Green L W
School of Medicine, University of California, San Francisco, CA 94127, USA.
Eur J Clin Nutr. 2005 Aug;59 Suppl 1:S4-8; discussion S9. doi: 10.1038/sj.ejcn.1602167.
A proposal by Wald and Law (2003) for a single pill containing a statin, three half-dose antihypertensives, aspirin, and folic acid, met with a storm of controversy and seemed to have been relegated as much to the fanciful as to the accolades it might have deserved. The benefits such a Polypill could confer on people age 55+y were to reduce both cardiovascular and stroke events by 80% or more. Considering the daunting and, at best, slow process of changing the same risk factors through health promotion interventions on food policy, dietary and physical activity behaviors, and urban planning to make less prevalent the sedentary lifestyles developed over decades, the argument here is to view the Polypill as a harm reduction strategy that would complement health promotion, as Nicotine Replacement Therapy did for tobacco control, seat belts did for traffic injuries, and needle exchange programs did for secondary complications of injection drug use.

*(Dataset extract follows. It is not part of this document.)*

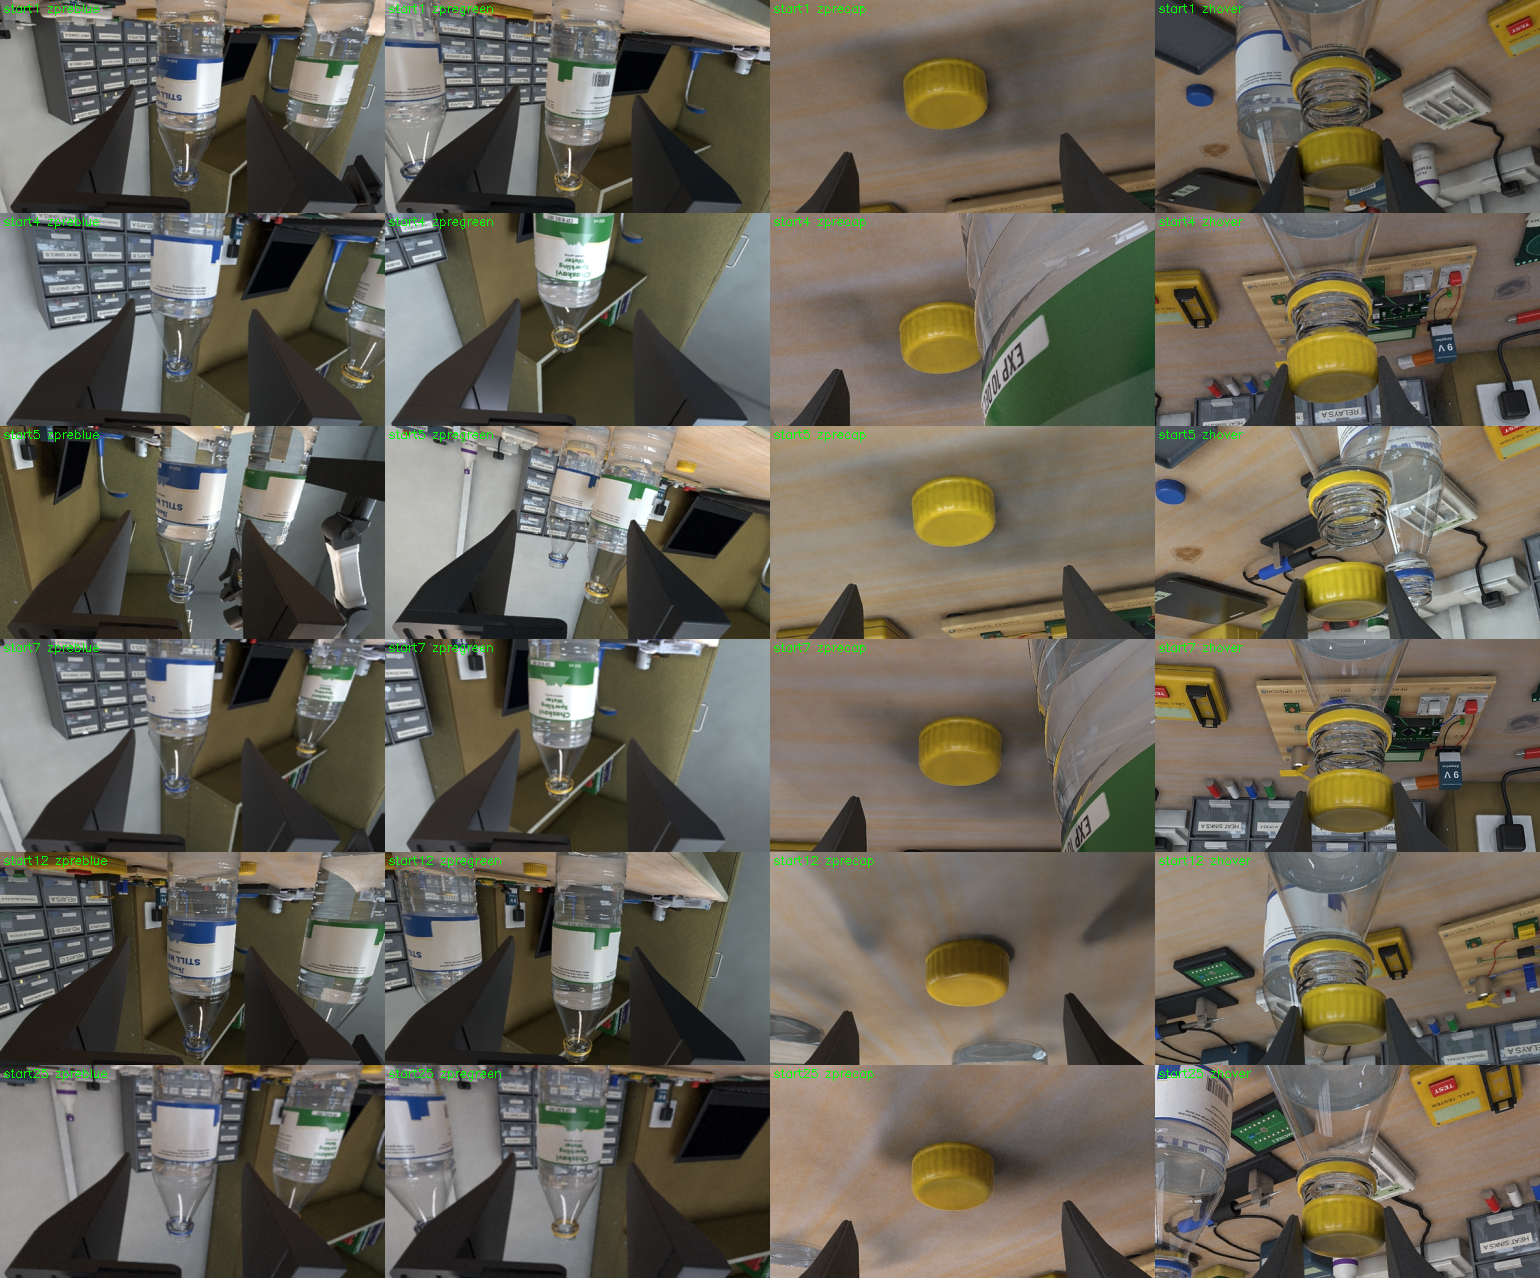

沃尔德和劳(2003年)提出了一种包含他汀类药物、三种半剂量抗高血压药物、阿司匹林和叶酸的单片复方制剂,这一提议引发了一场争议风暴,似乎已被归为异想天开之类,尽管它可能值得赞誉。这种复方药物对55岁及以上人群的益处是将心血管事件和中风事件减少80%或更多。考虑到通过促进健康干预措施(如食品政策、饮食和身体活动行为以及城市规划)来改变相同的风险因素,以减少数十年来形成的久坐不动的生活方式,这个过程艰巨且进展缓慢,因此这里的观点是将复方药物视为一种减少危害的策略,它将补充健康促进措施,就像尼古丁替代疗法对烟草控制、安全带对交通伤害、针头交换计划对注射吸毒的继发性并发症所起的作用一样。